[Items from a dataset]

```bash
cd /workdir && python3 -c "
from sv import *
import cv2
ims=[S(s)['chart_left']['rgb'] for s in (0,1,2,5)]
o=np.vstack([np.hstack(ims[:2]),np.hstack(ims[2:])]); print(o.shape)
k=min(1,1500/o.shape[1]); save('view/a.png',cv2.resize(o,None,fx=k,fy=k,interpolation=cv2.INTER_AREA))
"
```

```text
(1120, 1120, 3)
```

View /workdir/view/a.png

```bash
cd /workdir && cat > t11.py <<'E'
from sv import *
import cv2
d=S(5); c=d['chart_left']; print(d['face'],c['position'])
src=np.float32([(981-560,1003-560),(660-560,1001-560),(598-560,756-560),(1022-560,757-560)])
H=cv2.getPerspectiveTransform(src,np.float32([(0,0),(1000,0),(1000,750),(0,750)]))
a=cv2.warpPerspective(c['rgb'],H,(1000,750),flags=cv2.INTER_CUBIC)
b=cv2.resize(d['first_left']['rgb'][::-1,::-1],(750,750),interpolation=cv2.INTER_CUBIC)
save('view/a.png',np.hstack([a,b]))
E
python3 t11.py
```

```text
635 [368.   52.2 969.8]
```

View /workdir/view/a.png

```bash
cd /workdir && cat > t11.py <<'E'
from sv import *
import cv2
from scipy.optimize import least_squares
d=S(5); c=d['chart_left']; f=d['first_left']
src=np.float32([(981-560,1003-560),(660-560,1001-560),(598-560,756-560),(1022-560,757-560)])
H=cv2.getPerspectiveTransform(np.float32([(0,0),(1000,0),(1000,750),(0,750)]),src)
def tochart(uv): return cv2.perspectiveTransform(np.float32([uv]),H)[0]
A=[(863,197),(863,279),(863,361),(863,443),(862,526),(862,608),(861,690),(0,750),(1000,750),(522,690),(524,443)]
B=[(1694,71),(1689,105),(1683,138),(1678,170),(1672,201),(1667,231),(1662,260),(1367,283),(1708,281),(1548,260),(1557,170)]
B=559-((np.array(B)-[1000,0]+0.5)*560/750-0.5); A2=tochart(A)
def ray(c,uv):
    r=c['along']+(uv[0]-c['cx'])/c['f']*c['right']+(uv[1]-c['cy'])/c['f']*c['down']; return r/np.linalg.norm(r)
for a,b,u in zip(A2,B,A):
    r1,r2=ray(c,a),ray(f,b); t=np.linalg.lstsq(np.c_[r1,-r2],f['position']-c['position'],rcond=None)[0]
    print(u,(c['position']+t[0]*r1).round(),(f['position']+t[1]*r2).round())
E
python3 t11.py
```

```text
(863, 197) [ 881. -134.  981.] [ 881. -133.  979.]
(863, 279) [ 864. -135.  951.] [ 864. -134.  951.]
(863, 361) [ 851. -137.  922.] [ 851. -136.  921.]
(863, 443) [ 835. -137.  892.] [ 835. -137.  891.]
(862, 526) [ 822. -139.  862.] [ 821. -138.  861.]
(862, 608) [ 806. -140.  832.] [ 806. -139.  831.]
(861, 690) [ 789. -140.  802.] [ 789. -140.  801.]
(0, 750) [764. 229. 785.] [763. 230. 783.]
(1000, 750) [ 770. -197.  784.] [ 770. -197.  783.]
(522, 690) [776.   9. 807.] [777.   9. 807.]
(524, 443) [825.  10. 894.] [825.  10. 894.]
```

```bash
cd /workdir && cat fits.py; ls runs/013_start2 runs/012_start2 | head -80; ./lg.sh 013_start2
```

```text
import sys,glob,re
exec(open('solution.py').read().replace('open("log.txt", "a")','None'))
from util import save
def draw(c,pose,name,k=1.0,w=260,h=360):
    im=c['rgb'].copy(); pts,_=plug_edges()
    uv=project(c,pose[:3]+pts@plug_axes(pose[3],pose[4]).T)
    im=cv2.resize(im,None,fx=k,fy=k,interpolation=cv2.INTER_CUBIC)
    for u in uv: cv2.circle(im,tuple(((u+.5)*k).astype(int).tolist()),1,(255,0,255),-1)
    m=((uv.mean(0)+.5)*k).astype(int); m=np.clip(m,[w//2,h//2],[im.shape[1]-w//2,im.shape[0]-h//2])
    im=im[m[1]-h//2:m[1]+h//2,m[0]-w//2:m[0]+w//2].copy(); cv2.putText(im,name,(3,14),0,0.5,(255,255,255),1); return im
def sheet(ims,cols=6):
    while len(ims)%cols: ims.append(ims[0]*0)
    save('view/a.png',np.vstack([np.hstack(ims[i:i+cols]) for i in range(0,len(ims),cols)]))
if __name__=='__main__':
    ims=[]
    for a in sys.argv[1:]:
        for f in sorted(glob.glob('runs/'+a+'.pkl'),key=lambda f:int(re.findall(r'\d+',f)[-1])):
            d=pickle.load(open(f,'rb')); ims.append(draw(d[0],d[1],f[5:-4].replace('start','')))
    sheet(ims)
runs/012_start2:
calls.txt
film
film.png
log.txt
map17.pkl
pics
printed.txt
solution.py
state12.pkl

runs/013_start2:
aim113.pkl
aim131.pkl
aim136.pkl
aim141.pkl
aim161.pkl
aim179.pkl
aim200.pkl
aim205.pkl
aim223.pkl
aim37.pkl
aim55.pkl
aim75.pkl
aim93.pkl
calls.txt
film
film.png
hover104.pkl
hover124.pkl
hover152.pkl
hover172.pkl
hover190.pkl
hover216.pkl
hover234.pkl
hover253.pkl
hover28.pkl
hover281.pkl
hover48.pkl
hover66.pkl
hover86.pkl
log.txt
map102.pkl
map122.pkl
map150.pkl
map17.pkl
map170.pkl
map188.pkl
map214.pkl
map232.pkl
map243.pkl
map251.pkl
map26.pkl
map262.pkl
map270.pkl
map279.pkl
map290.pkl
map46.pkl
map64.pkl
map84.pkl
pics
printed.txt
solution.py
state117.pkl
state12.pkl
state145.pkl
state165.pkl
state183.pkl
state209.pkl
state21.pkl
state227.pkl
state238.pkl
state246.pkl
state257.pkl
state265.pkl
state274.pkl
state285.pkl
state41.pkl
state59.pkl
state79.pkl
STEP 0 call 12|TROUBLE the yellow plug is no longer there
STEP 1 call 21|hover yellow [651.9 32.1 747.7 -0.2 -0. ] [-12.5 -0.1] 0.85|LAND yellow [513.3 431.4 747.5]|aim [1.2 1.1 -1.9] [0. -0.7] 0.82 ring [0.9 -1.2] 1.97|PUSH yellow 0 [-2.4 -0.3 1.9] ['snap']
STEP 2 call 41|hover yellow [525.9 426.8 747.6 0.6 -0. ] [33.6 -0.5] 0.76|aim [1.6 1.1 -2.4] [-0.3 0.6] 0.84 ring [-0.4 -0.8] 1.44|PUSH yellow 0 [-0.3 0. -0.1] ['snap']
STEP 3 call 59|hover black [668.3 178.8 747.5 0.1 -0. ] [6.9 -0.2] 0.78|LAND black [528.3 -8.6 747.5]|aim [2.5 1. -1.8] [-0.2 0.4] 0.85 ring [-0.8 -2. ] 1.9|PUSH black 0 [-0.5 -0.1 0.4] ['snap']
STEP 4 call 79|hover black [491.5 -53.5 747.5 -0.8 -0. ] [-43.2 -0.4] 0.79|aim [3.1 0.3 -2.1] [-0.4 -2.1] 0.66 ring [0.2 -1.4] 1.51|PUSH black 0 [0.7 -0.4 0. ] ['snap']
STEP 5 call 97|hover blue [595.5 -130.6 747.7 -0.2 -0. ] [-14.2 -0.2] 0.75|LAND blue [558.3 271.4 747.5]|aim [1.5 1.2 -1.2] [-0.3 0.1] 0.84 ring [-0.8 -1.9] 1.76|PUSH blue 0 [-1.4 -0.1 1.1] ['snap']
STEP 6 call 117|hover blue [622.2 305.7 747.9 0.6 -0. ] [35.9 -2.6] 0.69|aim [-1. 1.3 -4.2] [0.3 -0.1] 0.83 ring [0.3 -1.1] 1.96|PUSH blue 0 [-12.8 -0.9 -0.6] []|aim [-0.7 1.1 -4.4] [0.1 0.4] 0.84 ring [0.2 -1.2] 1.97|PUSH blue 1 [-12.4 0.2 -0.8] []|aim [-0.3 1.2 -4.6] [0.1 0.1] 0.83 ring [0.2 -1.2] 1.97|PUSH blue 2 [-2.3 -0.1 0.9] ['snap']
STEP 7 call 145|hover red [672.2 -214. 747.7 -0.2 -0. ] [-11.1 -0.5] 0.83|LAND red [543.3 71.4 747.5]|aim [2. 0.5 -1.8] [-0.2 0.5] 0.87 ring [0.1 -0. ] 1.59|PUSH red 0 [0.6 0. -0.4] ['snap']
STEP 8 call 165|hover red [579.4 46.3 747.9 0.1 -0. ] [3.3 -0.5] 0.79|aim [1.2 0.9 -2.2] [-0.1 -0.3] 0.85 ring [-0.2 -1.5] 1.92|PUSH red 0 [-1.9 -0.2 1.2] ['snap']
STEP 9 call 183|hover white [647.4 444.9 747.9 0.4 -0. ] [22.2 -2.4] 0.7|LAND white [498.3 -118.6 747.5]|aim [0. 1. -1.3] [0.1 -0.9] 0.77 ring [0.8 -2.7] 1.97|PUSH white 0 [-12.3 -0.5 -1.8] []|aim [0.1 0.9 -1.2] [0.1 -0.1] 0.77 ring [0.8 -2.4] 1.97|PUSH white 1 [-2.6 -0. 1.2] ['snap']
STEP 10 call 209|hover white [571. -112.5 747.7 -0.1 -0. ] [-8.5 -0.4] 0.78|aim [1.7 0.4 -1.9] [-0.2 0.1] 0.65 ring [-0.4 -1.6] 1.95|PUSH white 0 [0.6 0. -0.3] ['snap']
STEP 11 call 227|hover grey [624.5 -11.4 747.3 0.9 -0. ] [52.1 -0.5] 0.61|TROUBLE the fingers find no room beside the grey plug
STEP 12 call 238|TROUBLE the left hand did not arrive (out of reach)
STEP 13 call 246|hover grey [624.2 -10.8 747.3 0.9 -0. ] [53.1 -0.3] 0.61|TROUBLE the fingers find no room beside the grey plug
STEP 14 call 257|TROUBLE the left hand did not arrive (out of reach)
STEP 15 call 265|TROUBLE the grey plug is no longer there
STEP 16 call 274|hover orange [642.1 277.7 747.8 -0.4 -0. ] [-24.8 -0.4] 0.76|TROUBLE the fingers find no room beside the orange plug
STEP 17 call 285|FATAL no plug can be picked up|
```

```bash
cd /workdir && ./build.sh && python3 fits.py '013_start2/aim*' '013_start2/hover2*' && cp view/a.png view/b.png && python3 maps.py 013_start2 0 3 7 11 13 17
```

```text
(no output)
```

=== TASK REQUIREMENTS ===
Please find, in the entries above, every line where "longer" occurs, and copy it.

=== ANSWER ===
STEP 0 call 12|TROUBLE the yellow plug is no longer there
STEP 15 call 265|TROUBLE the grey plug is no longer there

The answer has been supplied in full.